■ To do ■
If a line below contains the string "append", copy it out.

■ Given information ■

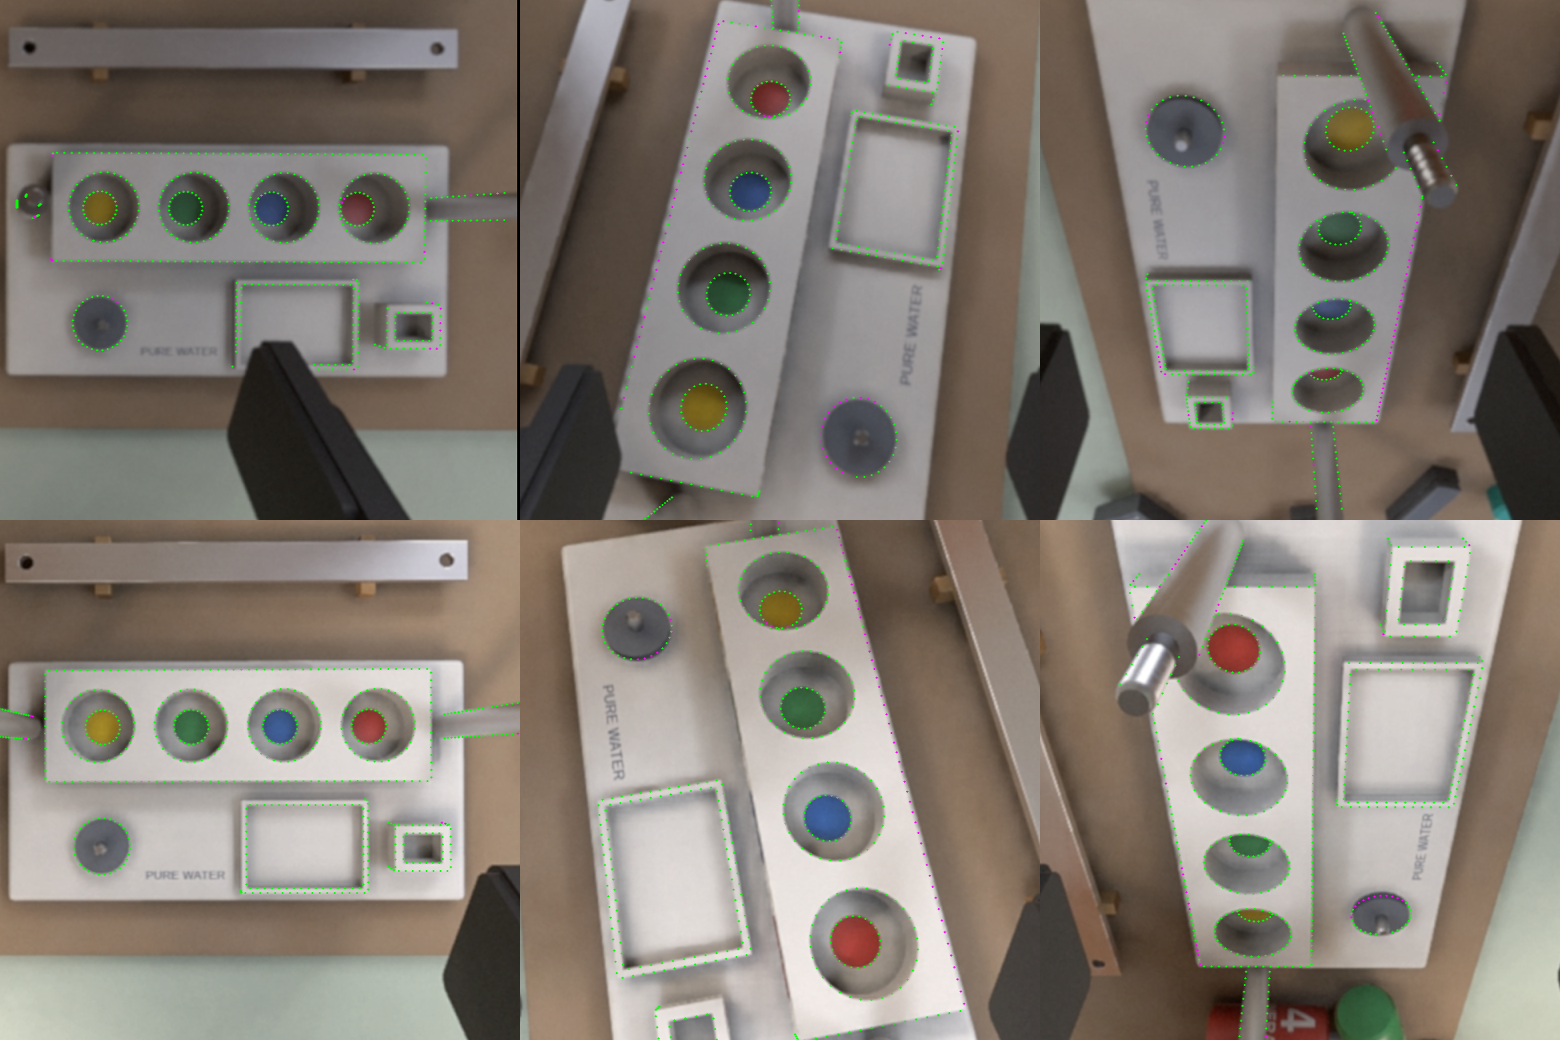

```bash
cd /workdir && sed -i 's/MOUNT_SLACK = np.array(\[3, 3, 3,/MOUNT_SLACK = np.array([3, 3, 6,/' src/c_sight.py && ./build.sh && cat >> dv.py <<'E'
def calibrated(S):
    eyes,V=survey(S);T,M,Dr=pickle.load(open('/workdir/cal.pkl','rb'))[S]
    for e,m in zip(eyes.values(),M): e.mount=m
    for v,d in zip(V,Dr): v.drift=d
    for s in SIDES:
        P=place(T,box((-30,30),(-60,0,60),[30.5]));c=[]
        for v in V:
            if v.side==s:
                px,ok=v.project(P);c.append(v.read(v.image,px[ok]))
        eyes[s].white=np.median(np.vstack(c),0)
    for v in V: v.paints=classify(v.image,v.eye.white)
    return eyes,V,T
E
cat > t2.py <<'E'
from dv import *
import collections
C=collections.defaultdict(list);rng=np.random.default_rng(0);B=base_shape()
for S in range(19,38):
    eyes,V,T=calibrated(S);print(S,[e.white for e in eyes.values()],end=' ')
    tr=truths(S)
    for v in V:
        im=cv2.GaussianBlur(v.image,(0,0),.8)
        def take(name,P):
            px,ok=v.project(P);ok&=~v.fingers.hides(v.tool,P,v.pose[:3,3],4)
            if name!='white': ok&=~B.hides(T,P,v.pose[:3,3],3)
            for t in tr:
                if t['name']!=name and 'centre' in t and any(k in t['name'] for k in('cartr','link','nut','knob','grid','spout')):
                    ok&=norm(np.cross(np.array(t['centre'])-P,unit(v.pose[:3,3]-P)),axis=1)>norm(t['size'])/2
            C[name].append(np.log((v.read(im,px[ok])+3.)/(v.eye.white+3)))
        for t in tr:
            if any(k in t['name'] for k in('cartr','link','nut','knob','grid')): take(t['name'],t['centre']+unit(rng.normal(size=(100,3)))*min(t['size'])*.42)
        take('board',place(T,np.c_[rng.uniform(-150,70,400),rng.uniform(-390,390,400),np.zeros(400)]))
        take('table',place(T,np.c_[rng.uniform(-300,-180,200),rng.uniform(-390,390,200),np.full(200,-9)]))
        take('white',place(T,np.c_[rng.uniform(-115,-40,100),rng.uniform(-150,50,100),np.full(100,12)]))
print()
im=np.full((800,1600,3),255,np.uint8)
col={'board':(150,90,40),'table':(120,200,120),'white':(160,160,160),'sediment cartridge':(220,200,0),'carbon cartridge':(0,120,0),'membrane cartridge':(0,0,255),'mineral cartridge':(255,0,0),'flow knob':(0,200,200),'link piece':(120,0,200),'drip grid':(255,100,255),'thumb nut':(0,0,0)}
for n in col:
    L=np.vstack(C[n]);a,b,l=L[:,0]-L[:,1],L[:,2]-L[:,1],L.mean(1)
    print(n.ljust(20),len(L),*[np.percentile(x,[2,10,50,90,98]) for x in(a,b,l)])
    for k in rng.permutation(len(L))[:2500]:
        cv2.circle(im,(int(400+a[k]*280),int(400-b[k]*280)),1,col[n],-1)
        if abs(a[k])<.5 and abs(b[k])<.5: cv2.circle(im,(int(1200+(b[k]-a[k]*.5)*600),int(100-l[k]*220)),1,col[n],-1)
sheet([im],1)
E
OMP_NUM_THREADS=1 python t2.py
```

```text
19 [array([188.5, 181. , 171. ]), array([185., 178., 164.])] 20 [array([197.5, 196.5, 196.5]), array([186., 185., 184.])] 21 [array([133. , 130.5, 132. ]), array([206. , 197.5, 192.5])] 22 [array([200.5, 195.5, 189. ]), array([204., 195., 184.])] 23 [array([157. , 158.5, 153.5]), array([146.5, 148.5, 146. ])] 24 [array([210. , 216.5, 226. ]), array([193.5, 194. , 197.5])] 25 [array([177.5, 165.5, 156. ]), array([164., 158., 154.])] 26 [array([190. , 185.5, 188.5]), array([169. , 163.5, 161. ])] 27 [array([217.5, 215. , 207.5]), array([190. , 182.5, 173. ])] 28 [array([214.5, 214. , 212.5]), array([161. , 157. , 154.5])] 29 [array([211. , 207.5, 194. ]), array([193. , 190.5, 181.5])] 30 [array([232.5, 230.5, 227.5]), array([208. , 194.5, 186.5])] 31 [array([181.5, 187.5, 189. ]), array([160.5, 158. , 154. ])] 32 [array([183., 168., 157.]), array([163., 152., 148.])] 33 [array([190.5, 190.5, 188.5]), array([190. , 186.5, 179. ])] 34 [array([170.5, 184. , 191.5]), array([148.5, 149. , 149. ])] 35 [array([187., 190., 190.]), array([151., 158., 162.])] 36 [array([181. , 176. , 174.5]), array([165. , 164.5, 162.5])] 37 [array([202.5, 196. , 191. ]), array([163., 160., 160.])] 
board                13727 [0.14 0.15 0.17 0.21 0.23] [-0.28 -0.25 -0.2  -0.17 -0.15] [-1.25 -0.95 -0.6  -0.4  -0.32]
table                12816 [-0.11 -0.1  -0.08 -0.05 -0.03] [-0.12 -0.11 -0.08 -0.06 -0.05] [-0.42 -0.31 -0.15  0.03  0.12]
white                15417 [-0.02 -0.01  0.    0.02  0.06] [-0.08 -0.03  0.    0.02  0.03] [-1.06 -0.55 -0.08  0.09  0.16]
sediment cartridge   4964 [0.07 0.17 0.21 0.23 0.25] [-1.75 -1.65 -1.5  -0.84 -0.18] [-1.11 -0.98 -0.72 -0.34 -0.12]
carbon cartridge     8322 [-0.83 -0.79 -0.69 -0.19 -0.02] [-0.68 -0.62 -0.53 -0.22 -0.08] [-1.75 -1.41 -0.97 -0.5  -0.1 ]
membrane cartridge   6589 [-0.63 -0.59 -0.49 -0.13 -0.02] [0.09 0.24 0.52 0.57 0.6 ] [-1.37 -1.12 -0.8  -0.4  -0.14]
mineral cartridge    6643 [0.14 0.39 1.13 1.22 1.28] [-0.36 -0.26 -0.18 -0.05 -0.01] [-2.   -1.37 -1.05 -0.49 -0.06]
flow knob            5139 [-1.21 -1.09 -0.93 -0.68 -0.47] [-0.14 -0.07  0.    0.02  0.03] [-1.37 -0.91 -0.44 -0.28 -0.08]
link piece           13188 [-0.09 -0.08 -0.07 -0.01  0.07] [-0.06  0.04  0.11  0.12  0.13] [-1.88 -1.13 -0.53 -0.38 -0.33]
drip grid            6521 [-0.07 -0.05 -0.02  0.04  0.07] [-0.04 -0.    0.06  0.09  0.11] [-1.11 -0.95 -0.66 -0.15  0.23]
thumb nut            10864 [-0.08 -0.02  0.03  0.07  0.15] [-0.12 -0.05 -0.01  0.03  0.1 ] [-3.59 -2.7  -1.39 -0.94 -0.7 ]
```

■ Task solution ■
                px,ok=v.project(P);c.append(v.read(v.image,px[ok]))
            C[name].append(np.log((v.read(im,px[ok])+3.)/(v.eye.white+3)))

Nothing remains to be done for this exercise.